もともと少人数だった当時の音楽隊にホルンが4本も入っていることは異例であったと思われる。だがこのような曲がハイドンの交響曲には3つある。第13番ニ長調、第31番ニ長調「ホルン信号」、それにこの第72番ニ長調である。すべてニ長調なのはホルンが引きやすいからなのかも知れないが、よくわからない。
この3つの交響曲はだいたい同じ時期に作曲されたと考えるのが普通だろう。さらには作風の観点からも類似点が多く、この72番は他の2曲と同様、1960年代前半の作曲と今では考えられているようだ。これまで70番代の交響曲はすべて1770年台後半の曲だったから、10年以上も遡ることになり、順を追って聞いてきた聞き手を混乱させる。が、このようなイレギュラーは、これまでにはしばしばあったが、いよいよこの72番が最後である。
第1楽章のティンパニの強打で始まる冒頭は、なぜかプロコフィエフの「古典交響曲」を思い起こさせた。威勢のいい第1楽章は全体の中でもっとも素晴らしい。これに対して第2楽章は、フルートとソロ・ヴァイオリンの掛け合いが続く静かな曲である。

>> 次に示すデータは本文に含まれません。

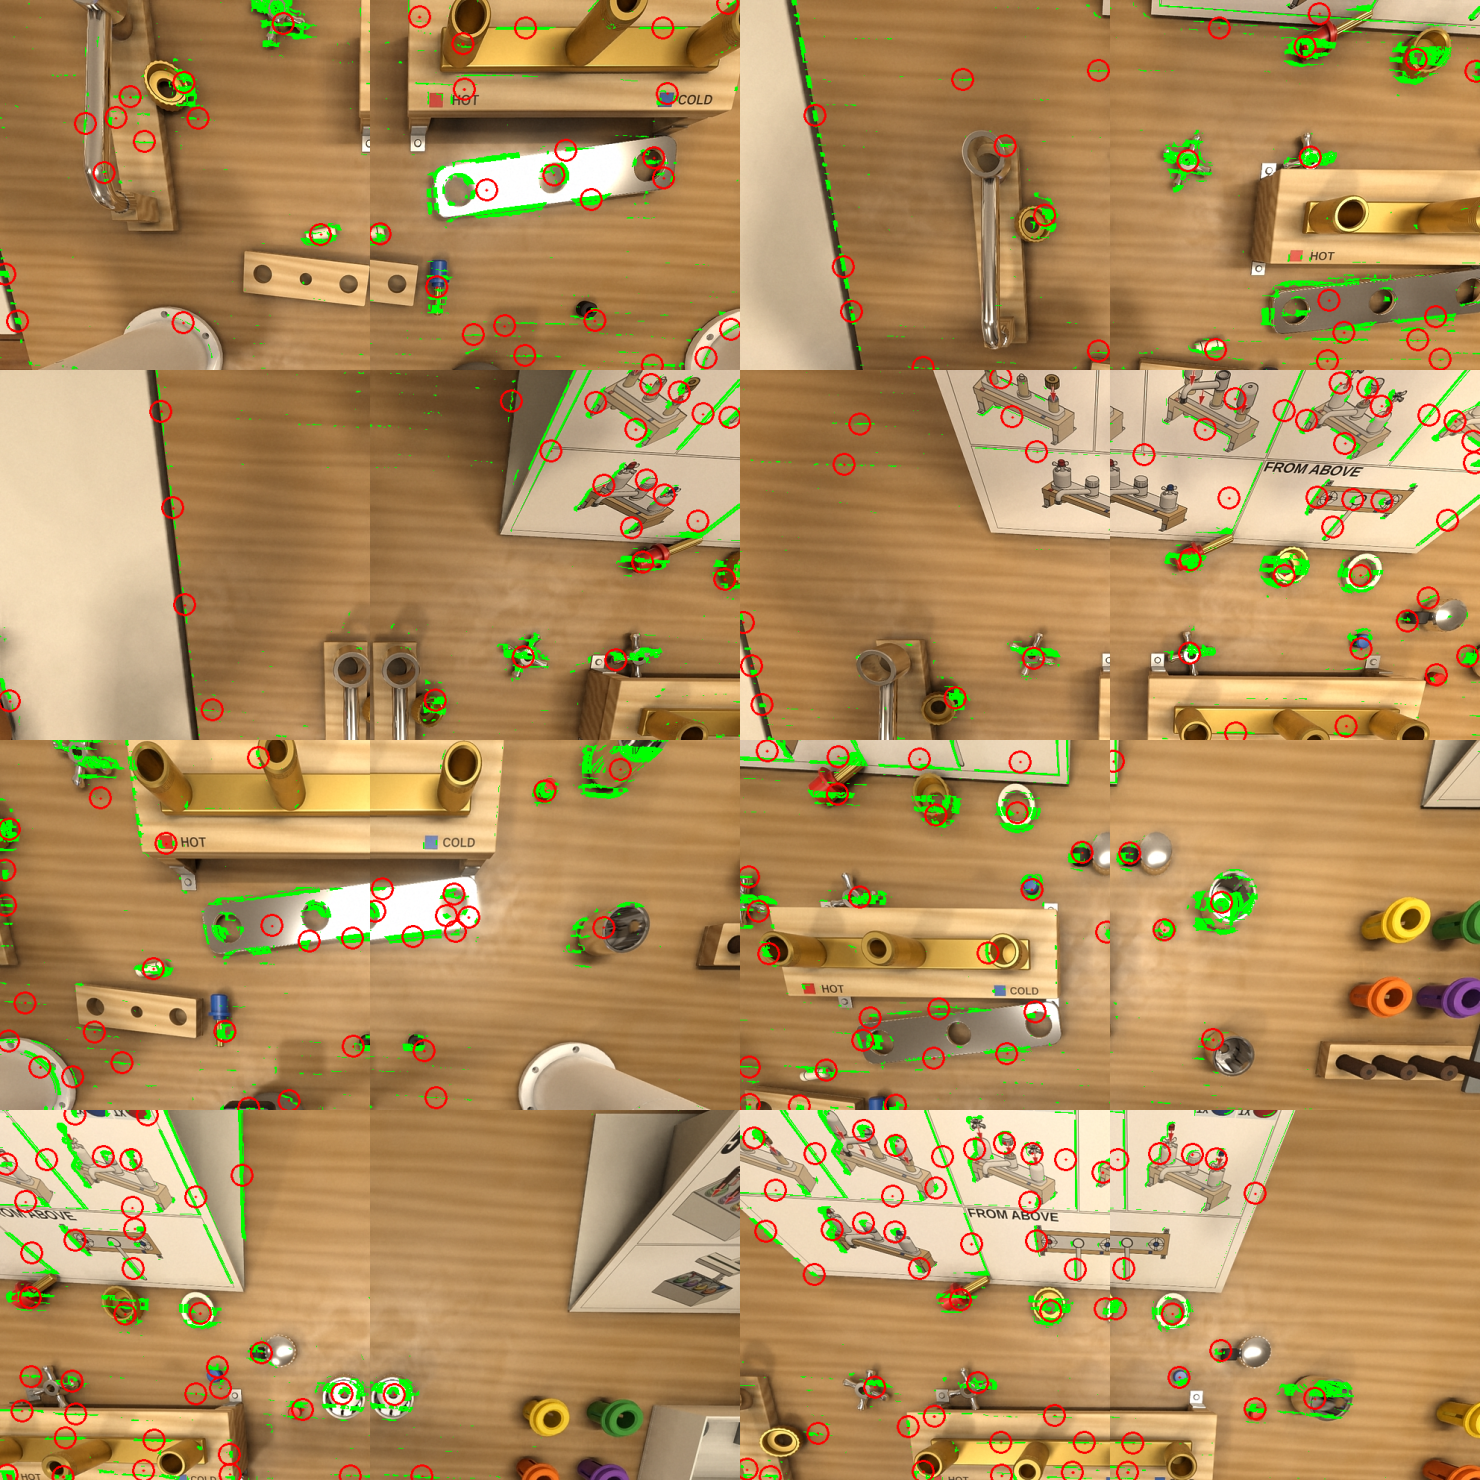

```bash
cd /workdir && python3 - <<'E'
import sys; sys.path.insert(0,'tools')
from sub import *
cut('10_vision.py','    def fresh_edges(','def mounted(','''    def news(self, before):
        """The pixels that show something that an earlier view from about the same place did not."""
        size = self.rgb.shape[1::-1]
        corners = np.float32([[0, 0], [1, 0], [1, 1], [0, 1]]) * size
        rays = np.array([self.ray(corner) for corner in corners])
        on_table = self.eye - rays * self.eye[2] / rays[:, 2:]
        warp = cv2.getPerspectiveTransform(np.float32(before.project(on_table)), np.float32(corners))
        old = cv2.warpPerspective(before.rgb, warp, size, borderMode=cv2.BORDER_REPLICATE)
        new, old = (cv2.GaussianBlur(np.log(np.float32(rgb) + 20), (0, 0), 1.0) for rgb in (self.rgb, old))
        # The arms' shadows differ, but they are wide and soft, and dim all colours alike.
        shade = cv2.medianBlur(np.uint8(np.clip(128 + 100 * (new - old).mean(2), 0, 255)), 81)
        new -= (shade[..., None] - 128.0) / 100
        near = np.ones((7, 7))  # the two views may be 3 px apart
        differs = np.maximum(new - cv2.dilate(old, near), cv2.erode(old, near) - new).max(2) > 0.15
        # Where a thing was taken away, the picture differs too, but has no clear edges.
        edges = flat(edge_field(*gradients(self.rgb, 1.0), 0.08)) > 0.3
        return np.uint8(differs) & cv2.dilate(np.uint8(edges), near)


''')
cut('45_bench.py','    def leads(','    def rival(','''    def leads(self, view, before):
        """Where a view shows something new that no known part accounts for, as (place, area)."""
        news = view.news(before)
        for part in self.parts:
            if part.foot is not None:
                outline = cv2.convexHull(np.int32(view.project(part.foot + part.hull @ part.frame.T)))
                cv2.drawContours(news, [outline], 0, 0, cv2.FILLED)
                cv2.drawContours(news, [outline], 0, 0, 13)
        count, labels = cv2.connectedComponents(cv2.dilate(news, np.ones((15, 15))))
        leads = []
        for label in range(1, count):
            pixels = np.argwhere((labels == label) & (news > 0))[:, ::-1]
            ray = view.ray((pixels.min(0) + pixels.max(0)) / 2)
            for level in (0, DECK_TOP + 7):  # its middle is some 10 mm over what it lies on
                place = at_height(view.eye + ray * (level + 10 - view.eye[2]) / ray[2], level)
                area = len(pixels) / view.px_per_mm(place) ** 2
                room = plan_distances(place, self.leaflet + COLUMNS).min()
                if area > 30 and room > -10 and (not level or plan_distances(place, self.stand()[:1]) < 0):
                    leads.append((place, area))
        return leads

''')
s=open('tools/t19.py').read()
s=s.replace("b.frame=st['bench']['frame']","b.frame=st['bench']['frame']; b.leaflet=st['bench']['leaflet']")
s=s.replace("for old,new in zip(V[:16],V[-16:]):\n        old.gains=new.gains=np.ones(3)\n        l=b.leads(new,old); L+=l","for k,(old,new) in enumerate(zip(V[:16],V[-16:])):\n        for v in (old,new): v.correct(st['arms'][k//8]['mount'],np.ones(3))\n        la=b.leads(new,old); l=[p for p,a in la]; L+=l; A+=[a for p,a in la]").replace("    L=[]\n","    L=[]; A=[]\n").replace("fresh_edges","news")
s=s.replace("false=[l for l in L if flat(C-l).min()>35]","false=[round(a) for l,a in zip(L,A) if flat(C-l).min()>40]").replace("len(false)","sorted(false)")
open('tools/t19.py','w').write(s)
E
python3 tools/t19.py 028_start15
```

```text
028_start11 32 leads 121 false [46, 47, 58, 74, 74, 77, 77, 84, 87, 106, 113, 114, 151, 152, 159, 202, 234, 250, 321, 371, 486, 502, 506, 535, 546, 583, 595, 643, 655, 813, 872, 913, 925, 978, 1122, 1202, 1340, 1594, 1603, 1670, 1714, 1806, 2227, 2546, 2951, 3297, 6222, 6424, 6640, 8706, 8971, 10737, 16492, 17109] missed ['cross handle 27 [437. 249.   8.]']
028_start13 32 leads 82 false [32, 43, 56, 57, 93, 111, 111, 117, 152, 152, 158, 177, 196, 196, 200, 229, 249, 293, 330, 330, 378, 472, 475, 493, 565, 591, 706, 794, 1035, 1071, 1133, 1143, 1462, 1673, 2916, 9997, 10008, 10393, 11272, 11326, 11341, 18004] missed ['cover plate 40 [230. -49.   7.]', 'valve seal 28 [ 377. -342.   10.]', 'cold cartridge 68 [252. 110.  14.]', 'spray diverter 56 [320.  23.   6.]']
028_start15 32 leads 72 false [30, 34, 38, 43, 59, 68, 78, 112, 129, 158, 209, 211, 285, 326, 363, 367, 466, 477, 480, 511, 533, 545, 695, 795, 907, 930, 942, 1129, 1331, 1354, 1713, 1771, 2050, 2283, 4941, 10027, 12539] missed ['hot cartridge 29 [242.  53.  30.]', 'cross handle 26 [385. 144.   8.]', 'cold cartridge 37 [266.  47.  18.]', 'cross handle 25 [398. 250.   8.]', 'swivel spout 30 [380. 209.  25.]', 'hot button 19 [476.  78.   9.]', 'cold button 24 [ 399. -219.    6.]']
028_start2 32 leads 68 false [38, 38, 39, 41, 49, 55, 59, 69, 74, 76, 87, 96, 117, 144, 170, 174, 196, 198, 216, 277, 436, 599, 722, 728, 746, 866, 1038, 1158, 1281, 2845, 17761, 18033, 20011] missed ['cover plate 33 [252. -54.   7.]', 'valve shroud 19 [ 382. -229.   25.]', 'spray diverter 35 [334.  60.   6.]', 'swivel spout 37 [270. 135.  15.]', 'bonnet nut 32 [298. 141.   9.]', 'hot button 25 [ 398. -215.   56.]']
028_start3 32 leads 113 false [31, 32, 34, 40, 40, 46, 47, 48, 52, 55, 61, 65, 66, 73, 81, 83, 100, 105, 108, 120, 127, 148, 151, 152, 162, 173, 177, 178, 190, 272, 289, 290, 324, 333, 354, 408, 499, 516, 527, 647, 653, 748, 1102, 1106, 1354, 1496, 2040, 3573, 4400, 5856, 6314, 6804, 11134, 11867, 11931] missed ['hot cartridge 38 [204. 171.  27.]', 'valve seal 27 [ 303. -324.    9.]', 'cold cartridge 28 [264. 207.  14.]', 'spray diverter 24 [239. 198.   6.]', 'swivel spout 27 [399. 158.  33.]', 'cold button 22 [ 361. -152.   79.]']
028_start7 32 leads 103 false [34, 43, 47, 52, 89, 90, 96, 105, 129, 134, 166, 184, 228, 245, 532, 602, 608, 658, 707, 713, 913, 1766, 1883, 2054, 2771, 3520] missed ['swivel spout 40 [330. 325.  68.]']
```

第3楽章は続く第4楽章よりも派手でホルンも活躍するが、第4楽章はそれまでの曲よりも俄然長く、延々とアンダンテが続く。ここは変奏曲ということになっているが、丸でダンスを踊っているようだ。コントラバスなどが活躍して、特徴的ではある。コーダの部分では再び威勢がよくなって、わずか30秒そこそこで終わる。アダム・フィッシャーの演奏は、きびきびして良い出来栄えである。もしかしたらこの曲は、この演奏がナンバー・ワンではないかと思われたが、他の演奏を丸で聞いていないので、それ以上のことは何も言えない。